My Case of PTSD
There are entire parts of the City of Los Angeles to which I will not go under any circumstances.
Downtown LA is not one of them.
One day, in a shop at the Row DTLA, I found... wait for it... a genuine, antique Edwardian garment, and I will not say what I paid for it, which was so little I know for sure God exists. I would have paid many times more, as the Edwardian era is my favorite time for fashion. I did not even know I could dream of possessing such an item. I was speechless.
Then I cried happiness over my luck and the sheer beauty of it. So amazing to touch and try on, I wondered about the life of the woman it had belonged to over a hundred years ago, and how it came to be here, in a semi-abandoned industrial park, east of Downtown Los Angeles, just off skid row. It is damaged, but I think I will leave it that way and not risk repairing it. That is my thought about some of my joints.
This is the most amazing blazer I have. In the Edwardian era, a woman of means could not even lift her arms, as her clothing was made to prevent this. No need, servants did all that reaching and lifting for you. They even dressed you and brushed your hair. Wow, would that have made your Ehlers-Danlos worse. You must keep moving with this disease. Once you give up an activity for pain, you might never be able to do it again, unless you start injecting insane amounts of Vitamin C (have you read my blog?).
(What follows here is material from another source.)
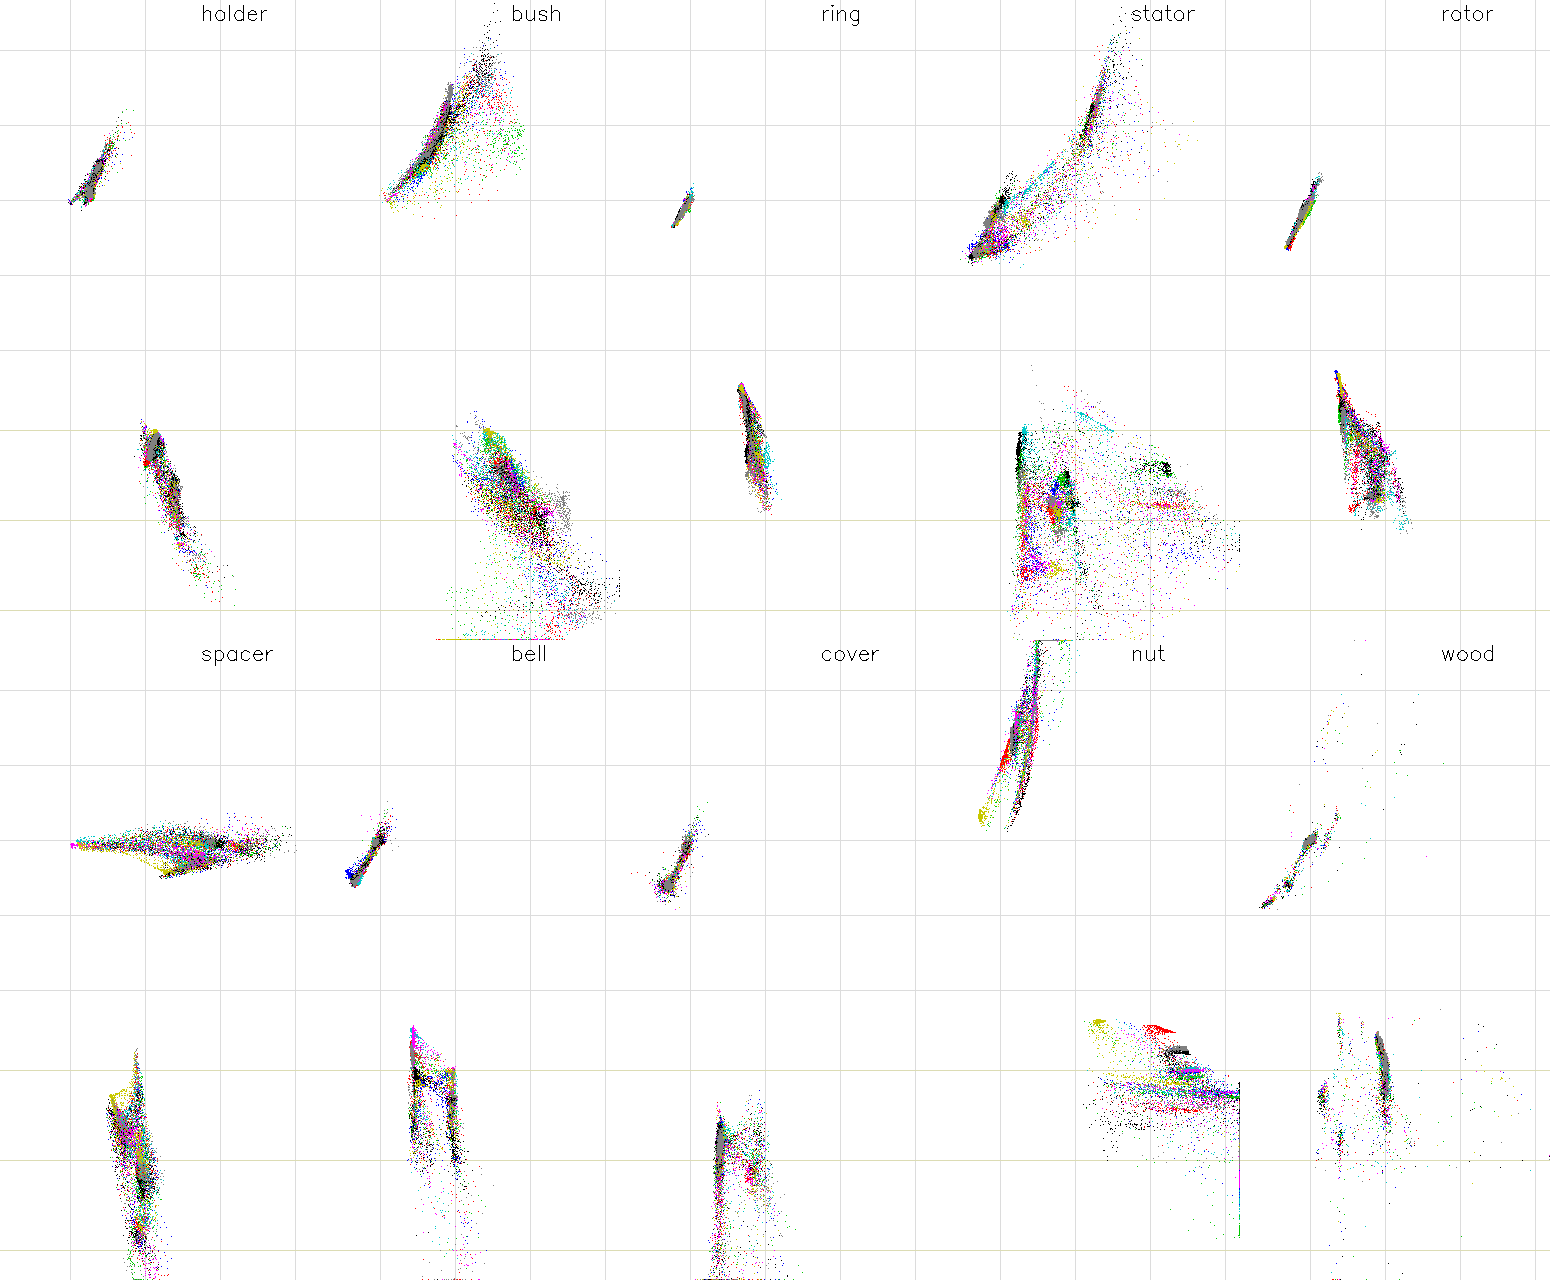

Hang out with us on the Facebook support groups. Perhaps you will see a post asking for clever suggestions for an easier way to brush your hair because doing it hurts your neck and shoulders so much.
But that would not be clever at all. Keep brushing your own hair. Otherwise, you will get even weaker, and basic tasks become even more impossible. That is a dangerous road to go down. Undiagnosed, with no proper medical advice, in agony and total confusion because I could not think with all that EDS brain fog, I have been all the way down there. Injecting C brought me back (have you read my blog?).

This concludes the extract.